Aims of the project:

  1. To support the youngsters in becoming active citizens in the broader sense of the term and, in particular, in being European citizens
  2. To support the birth and rise of the sense of cohesion and tolerance among young people with special attention on increasing the social cohesion within the European Union

To contribute to improving the quality of activities meant to support youth ventures and assure the sustainability of the organisations active in youth work


Project It is Easier Together

Objective of the project: increasing the social inclusion of persons belonging to risk groups.

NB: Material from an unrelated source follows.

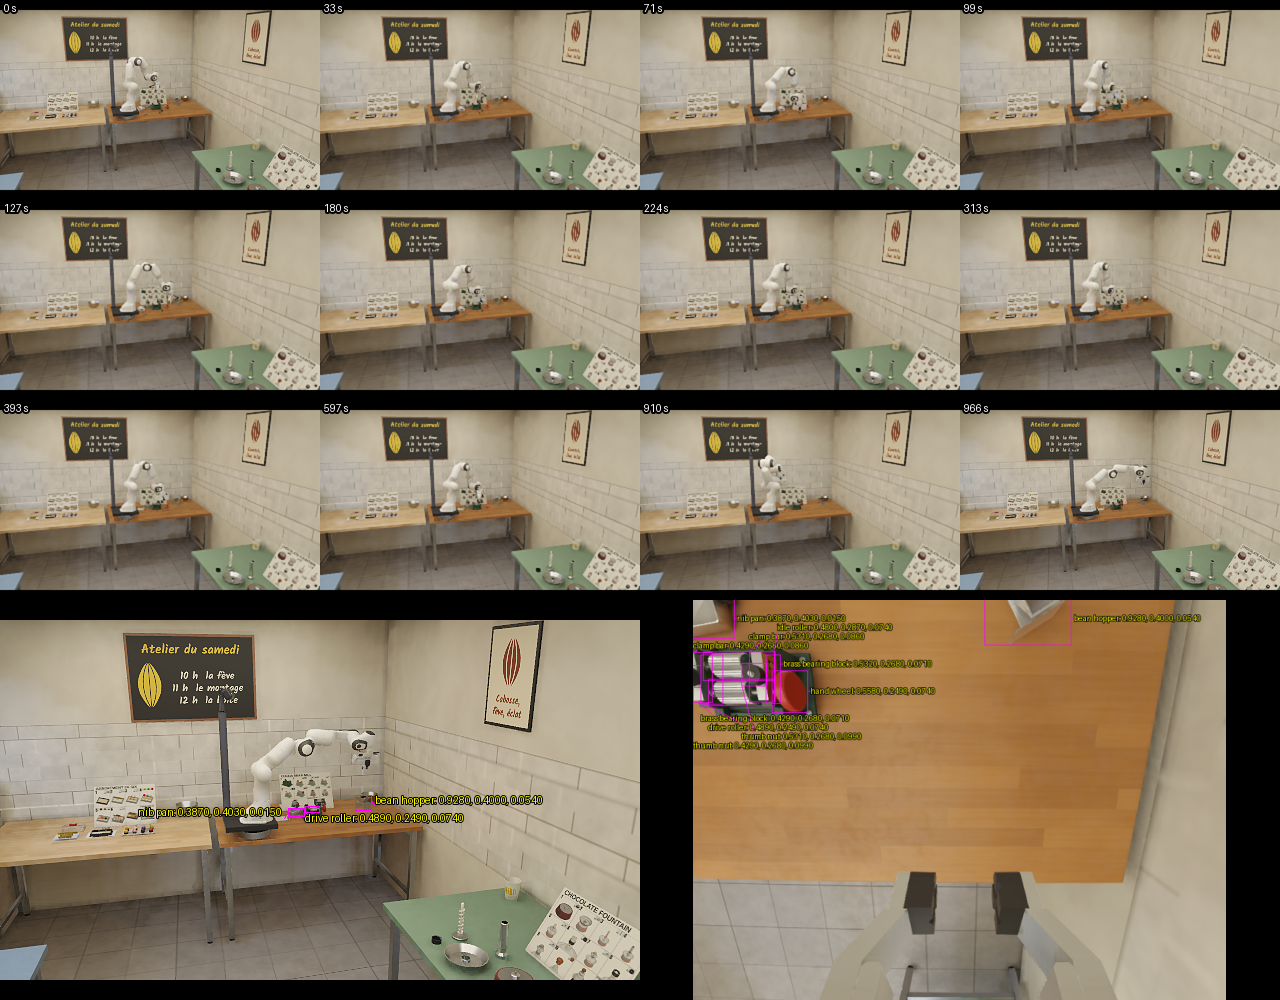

Project More Attention to Us

Objective of the project: to draw more attention to the problems disabled people have to face every day and to find sympathisers and helpers through organizing a series of concerts.


2012


LEADER measures grant

Purpose of the investment: to design external utility network and infrastructure civil engineering works next to the Work Aid Centre’s main building that is under construction; to draw up a detailed plan. The engineering will be carried out by Eesti Maaülikool (Estonian University of Life Sciences).


Participating in Estonian Unemployment Insurance Fund’s procurement Tööharjutus (Work Exercise).


2011


Project Do It with Me

Objective of the project: increasing the social inclusion of persons belonging to risk groups.


Project Creating New Employment Opportunities in a Less Competitive Region

This project is directed at people with intellectual disabilities:

  1. to promote their autonomy through training, development and social integration;
  2. to prepare them for entering the labour market and increasing the employment rate among the people with ID

Participating in Estonian Unemployment Insurance Fund’s procurement Tööharjutus (Work Exercise).


2008


Meeting Local Communities

Increasing the social inclusion of persons belonging to risk groups and their acceptance into the developed Estonian society.